Copper prices surged to unprecedented levels in Asian trading on Monday, continuing a recent upward trend driven by a combination of factors including a short squeeze on the Comex exchange and mounting bets on tighter market conditions.
Three-month copper futures on the London Metal Exchange climbed 0.8% to hit a record high of $10,848.50 per ton, while one-month copper futures saw a 0.9% increase, reaching $5.1370 per pound and approaching record highs.
The red metal has experienced a notable rally in recent weeks, fueled by increasing optimism surrounding expectations of lower interest rates and stimulus measures in China, the world’s largest importer of copper. Additionally, market sentiment has been buoyed by speculations of tighter supply conditions, attributed to refiner cuts in China and stricter sanctions on Russian metal exports.

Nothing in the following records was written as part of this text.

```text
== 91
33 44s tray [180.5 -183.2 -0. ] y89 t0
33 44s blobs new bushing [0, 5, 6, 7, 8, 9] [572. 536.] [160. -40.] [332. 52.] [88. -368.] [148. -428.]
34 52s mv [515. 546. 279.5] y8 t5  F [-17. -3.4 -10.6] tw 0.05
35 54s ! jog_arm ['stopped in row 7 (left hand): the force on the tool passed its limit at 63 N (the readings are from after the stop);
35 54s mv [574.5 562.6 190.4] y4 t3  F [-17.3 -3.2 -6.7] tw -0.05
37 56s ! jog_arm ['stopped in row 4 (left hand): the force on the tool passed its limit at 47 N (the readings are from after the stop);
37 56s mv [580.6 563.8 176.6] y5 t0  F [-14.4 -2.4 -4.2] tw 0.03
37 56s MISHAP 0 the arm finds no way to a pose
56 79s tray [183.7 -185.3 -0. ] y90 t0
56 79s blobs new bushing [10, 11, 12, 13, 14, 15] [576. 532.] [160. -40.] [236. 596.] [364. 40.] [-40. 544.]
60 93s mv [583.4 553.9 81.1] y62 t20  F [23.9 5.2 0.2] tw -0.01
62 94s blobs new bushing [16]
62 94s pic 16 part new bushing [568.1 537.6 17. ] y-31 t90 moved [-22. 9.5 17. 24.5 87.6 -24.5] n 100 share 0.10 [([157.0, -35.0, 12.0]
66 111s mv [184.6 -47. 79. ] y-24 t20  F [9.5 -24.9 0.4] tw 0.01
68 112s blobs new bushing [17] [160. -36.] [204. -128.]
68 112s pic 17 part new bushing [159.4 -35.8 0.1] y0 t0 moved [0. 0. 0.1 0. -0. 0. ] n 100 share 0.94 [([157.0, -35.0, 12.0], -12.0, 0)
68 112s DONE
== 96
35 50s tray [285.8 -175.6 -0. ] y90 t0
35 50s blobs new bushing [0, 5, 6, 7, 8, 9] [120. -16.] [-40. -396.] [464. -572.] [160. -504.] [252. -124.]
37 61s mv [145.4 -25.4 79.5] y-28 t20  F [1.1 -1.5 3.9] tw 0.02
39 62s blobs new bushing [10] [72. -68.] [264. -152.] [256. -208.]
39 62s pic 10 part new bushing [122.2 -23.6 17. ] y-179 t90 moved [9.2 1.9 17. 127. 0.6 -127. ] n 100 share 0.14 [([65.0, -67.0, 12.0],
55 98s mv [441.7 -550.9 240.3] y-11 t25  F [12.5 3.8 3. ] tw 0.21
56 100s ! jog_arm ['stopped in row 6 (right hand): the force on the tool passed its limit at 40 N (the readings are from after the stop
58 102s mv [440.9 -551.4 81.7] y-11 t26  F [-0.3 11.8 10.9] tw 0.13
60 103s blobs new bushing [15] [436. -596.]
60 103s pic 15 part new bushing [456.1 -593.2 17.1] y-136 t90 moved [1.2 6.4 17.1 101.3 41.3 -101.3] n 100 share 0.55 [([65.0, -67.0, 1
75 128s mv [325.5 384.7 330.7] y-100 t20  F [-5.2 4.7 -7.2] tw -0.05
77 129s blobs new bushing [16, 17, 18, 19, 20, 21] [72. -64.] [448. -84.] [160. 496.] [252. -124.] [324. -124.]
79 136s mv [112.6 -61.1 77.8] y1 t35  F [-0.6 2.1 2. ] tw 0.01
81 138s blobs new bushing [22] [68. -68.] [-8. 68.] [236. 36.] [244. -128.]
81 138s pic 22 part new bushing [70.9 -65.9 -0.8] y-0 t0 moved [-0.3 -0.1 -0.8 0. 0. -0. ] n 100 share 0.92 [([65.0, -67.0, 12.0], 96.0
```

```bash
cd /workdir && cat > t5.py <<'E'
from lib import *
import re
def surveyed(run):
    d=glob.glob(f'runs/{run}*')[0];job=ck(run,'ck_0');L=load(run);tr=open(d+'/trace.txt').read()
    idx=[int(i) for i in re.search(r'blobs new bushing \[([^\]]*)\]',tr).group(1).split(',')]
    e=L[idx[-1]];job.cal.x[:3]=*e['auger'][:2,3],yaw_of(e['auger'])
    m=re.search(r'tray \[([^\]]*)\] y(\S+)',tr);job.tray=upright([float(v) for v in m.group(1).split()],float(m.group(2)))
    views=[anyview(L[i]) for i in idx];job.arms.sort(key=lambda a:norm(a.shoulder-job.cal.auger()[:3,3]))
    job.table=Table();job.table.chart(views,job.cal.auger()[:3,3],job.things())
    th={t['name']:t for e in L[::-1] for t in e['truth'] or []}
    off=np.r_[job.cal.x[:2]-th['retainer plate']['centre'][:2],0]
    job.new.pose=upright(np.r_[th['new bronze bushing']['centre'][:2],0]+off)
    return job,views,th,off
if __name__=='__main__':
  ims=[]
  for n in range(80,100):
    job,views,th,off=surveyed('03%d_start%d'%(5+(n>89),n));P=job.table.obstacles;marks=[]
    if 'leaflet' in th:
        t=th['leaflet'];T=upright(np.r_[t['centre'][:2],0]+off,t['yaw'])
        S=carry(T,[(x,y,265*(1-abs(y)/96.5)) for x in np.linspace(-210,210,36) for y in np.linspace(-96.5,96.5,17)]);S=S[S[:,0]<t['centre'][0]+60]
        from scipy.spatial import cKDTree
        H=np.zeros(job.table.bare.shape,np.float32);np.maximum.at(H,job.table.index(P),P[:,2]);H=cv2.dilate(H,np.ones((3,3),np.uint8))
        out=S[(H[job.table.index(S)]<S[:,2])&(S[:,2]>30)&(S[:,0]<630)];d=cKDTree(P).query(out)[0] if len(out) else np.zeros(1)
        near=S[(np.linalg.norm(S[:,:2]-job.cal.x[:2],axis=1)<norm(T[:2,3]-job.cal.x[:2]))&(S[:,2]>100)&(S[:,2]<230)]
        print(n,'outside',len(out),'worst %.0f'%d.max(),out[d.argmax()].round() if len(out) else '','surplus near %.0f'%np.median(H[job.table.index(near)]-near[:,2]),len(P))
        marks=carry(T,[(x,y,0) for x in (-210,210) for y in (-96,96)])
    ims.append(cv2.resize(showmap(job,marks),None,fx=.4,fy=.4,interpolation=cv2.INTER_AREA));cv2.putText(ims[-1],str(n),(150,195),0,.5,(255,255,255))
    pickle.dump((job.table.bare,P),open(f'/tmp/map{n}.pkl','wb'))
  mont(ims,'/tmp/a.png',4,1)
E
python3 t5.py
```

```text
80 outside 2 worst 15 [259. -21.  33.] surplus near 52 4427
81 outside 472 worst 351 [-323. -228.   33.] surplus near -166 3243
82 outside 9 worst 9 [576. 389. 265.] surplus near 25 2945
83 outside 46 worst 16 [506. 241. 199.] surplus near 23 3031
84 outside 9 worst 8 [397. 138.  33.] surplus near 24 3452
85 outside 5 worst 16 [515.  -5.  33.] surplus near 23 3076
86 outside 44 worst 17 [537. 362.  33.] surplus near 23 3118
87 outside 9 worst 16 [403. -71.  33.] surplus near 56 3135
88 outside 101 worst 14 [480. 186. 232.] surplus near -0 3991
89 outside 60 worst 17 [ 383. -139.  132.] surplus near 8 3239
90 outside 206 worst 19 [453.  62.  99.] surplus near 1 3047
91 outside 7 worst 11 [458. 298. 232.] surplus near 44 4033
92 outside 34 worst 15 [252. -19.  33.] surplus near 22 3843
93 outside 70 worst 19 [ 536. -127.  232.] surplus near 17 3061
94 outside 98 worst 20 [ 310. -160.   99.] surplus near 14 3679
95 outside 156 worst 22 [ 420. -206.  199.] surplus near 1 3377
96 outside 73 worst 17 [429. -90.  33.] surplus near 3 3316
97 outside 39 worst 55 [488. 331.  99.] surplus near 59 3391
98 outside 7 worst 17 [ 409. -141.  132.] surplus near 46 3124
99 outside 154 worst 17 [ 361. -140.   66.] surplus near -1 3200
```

A significant catalyst behind the surge in copper prices was a short squeeze observed on the Comex Exchange last week. Intensive buying of long-term copper contracts drove prices higher and unsettled short positions on the metal. Particularly, U.S. copper futures witnessed a sharp increase during the squeeze, while traders rushed to secure copper supplies for delivery on the July contract.
Investors holding long positions on copper have been motivated by expectations of reduced mining output, which is anticipated to fall short of the rising demand for copper in the upcoming years. This trend is further fueled by global initiatives towards green energy and electrification.
Stimulus measures implemented by China, including significant relaxations in its property market restrictions and a substantial 1 trillion yuan ($138 billion) bond issuance last week, have further bolstered bullish sentiments in the copper market. China’s robust demand as the largest copper importer has contributed significantly to the optimistic outlook on copper prices.